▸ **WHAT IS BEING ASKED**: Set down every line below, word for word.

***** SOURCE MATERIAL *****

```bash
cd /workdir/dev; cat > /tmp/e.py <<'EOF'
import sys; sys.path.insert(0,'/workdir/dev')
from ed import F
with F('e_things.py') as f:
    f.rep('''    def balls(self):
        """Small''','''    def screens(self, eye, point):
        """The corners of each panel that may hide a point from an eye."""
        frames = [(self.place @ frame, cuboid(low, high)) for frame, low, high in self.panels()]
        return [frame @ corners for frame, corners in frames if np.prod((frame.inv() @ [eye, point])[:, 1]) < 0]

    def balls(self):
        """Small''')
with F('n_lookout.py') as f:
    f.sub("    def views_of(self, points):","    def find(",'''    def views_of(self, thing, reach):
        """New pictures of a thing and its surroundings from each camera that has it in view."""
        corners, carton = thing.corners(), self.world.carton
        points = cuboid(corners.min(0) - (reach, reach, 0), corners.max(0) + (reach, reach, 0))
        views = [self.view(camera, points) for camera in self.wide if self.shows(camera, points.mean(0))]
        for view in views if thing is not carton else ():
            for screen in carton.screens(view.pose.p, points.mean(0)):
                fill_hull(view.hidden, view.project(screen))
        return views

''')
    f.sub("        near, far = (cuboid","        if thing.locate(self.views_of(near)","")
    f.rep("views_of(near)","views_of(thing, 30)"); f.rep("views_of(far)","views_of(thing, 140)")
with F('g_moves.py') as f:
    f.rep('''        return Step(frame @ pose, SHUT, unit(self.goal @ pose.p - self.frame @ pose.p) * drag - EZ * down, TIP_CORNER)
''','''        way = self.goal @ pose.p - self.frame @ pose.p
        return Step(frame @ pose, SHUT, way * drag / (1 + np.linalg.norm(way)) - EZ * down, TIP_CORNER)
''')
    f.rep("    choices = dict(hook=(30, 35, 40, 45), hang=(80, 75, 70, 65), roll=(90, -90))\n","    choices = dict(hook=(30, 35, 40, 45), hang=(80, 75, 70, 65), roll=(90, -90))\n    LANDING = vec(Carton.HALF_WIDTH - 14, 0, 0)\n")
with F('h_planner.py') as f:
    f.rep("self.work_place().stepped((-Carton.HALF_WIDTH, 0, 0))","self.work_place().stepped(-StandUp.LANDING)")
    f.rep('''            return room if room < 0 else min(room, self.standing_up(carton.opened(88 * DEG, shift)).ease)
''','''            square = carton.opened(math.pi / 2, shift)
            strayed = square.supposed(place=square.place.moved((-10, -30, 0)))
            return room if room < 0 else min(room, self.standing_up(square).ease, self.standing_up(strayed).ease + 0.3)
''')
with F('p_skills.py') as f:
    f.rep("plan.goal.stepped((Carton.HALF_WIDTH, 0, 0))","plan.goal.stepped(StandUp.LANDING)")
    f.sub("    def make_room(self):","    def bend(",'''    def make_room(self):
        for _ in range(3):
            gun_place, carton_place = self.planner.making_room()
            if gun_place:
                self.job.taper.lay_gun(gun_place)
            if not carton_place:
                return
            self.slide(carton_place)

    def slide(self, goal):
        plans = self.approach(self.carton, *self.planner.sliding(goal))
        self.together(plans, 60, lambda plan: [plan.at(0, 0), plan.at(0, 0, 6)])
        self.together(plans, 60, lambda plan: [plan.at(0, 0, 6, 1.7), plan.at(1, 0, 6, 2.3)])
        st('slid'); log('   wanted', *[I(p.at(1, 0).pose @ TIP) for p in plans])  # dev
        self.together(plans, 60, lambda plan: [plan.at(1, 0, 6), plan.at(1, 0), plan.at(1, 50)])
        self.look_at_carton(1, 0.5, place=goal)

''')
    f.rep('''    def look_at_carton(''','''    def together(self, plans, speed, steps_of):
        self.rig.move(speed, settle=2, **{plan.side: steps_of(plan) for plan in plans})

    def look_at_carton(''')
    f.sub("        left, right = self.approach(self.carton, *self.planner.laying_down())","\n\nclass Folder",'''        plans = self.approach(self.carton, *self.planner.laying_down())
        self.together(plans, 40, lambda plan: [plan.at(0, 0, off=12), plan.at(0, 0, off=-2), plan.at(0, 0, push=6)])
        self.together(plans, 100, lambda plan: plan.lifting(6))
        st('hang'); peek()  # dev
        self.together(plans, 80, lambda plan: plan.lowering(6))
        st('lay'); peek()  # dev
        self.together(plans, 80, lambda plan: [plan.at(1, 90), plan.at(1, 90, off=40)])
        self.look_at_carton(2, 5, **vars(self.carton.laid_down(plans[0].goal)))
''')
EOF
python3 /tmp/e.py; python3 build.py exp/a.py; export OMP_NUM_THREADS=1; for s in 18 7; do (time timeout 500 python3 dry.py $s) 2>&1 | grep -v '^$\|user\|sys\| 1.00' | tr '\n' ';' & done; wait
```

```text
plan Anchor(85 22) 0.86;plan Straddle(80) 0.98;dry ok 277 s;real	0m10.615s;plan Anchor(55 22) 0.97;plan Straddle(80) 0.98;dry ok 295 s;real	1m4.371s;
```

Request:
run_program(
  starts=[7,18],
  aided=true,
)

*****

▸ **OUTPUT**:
```bash
cd /workdir/dev; cat > /tmp/e.py <<'EOF'
import sys; sys.path.insert(0,'/workdir/dev')
from ed import F
with F('e_things.py') as f:
    f.rep('''    def balls(self):
        """Small''','''    def screens(self, eye, point):
        """The corners of each panel that may hide a point from an eye."""
        frames = [(self.place @ frame, cuboid(low, high)) for frame, low, high in self.panels()]
        return [frame @ corners for frame, corners in frames if np.prod((frame.inv() @ [eye, point])[:, 1]) < 0]

    def balls(self):
        """Small''')
with F('n_lookout.py') as f:
    f.sub("    def views_of(self, points):","    def find(",'''    def views_of(self, thing, reach):
        """New pictures of a thing and its surroundings from each camera that has it in view."""
        corners, carton = thing.corners(), self.world.carton
        points = cuboid(corners.min(0) - (reach, reach, 0), corners.max(0) + (reach, reach, 0))
        views = [self.view(camera, points) for camera in self.wide if self.shows(camera, points.mean(0))]
        for view in views if thing is not carton else ():
            for screen in carton.screens(view.pose.p, points.mean(0)):
                fill_hull(view.hidden, view.project(screen))
        return views

''')
    f.sub("        near, far = (cuboid","        if thing.locate(self.views_of(near)","")
    f.rep("views_of(near)","views_of(thing, 30)"); f.rep("views_of(far)","views_of(thing, 140)")
with F('g_moves.py') as f:
    f.rep('''        return Step(frame @ pose, SHUT, unit(self.goal @ pose.p - self.frame @ pose.p) * drag - EZ * down, TIP_CORNER)
''','''        way = self.goal @ pose.p - self.frame @ pose.p
        return Step(frame @ pose, SHUT, way * drag / (1 + np.linalg.norm(way)) - EZ * down, TIP_CORNER)
''')
    f.rep("    choices = dict(hook=(30, 35, 40, 45), hang=(80, 75, 70, 65), roll=(90, -90))\n","    choices = dict(hook=(30, 35, 40, 45), hang=(80, 75, 70, 65), roll=(90, -90))\n    LANDING = vec(Carton.HALF_WIDTH - 14, 0, 0)\n")
with F('h_planner.py') as f:
    f.rep("self.work_place().stepped((-Carton.HALF_WIDTH, 0, 0))","self.work_place().stepped(-StandUp.LANDING)")
    f.rep('''            return room if room < 0 else min(room, self.standing_up(carton.opened(88 * DEG, shift)).ease)
''','''            square = carton.opened(math.pi / 2, shift)
            strayed = square.supposed(place=square.place.moved((-10, -30, 0)))
            return room if room < 0 else min(room, self.standing_up(square).ease, self.standing_up(strayed).ease + 0.3)
''')
with F('p_skills.py') as f:
    f.rep("plan.goal.stepped((Carton.HALF_WIDTH, 0, 0))","plan.goal.stepped(StandUp.LANDING)")
    f.sub("    def make_room(self):","    def bend(",'''    def make_room(self):
        for _ in range(3):
            gun_place, carton_place = self.planner.making_room()
            if gun_place:
                self.job.taper.lay_gun(gun_place)
            if not carton_place:
                return
            self.slide(carton_place)

    def slide(self, goal):
        plans = self.approach(self.carton, *self.planner.sliding(goal))
        self.together(plans, 60, lambda plan: [plan.at(0, 0), plan.at(0, 0, 6)])
        self.together(plans, 60, lambda plan: [plan.at(0, 0, 6, 1.7), plan.at(1, 0, 6, 2.3)])
        st('slid'); log('   wanted', *[I(p.at(1, 0).pose @ TIP) for p in plans])  # dev
        self.together(plans, 60, lambda plan: [plan.at(1, 0, 6), plan.at(1, 0), plan.at(1, 50)])
        self.look_at_carton(1, 0.5, place=goal)

''')
    f.rep('''    def look_at_carton(''','''    def together(self, plans, speed, steps_of):
        self.rig.move(speed, settle=2, **{plan.side: steps_of(plan) for plan in plans})

    def look_at_carton(''')
    f.sub("        left, right = self.approach(self.carton, *self.planner.laying_down())","\n\nclass Folder",'''        plans = self.approach(self.carton, *self.planner.laying_down())
        self.together(plans, 40, lambda plan: [plan.at(0, 0, off=12), plan.at(0, 0, off=-2), plan.at(0, 0, push=6)])
        self.together(plans, 100, lambda plan: plan.lifting(6))
        st('hang'); peek()  # dev
        self.together(plans, 80, lambda plan: plan.lowering(6))
        st('lay'); peek()  # dev
        self.together(plans, 80, lambda plan: [plan.at(1, 90), plan.at(1, 90, off=40)])
        self.look_at_carton(2, 5, **vars(self.carton.laid_down(plans[0].goal)))
''')
EOF
python3 /tmp/e.py; python3 build.py exp/a.py; export OMP_NUM_THREADS=1; for s in 18 7; do (time timeout 500 python3 dry.py $s) 2>&1 | grep -v '^$\|user\|sys\| 1.00' | tr '\n' ';' & done; wait
```

```text
plan Anchor(85 22) 0.86;plan Straddle(80) 0.98;dry ok 277 s;real	0m10.615s;plan Anchor(55 22) 0.97;plan Straddle(80) 0.98;dry ok 295 s;real	1m4.371s;
```

Request:
run_program(
  starts=[7,18],
  aided=true,
)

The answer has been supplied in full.